Habib Metropolitan Bank Limited (HMB) reported a marginal increase of 0.36% in its profit after tax for the half-year ended June 30, 2025, amounting to Rs12.01 billion, compared to Rs11.96 billion in the same period last year.
The bank declared an interim cash dividend of Rs2.5 per share, maintaining its previous payout rate. The basic and diluted earnings per share (EPS) slightly decreased by 0.09% to Rs11.11, down from Rs11.12 in FY24. Following the announcement, the bank’s share price has fallen by over Rs 4.3 (3.7%).
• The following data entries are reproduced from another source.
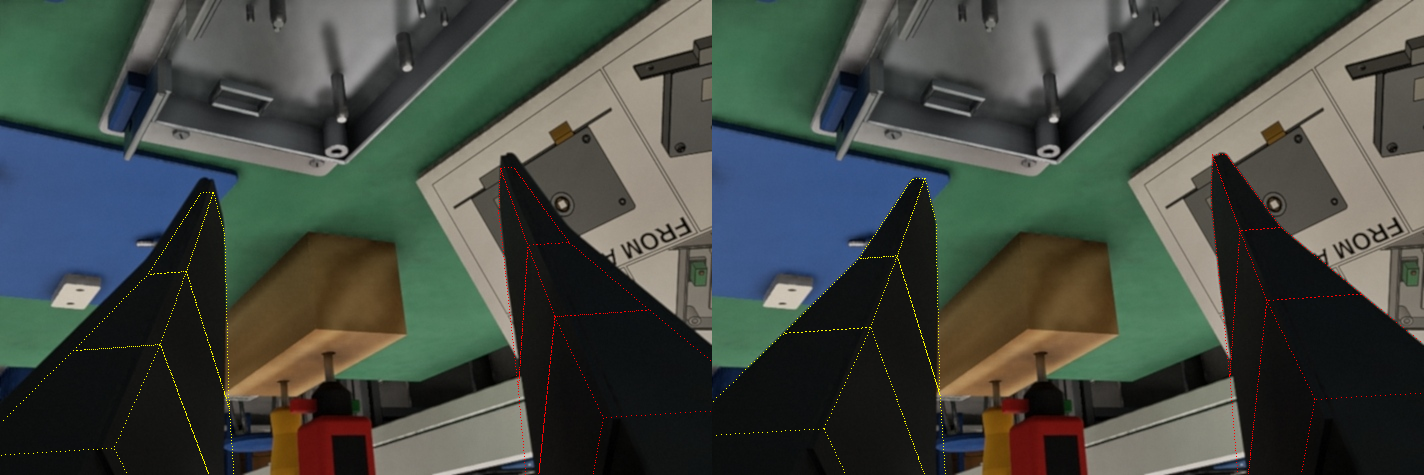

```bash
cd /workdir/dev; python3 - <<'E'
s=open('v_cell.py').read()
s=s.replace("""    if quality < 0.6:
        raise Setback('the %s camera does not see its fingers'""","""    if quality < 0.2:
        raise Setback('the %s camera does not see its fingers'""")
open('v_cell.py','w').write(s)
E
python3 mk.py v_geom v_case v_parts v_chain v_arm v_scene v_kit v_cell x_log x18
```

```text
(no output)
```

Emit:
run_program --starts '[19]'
Opening today at Rs 117, at the end of the trading session, the HMB stock was trading at around Rs 112.17.
HMB’s net mark-up/interest income grew by 11.88%, reaching Rs36.03 billion, driven by a reduction in mark-up/interest expense, which fell by 47.21%. Non-mark-up/interest income also showed growth, increasing by 24.04% to Rs11.73 billion, primarily supported by a 102.27% rise in gains on securities and a 22.52% increase in foreign exchange income.
Operating expenses rose by 23.07% to Rs19.89 billion, while credit loss allowance declined by 45.74%, resulting in a 13.24% increase in profit before taxation to Rs25.93 billion. Taxation grew by 27.32% to Rs13.92 billion.
The bank’s overall performance reflects growth in key revenue segments, particularly non-mark-up income, despite challenges in mark-up/interest income.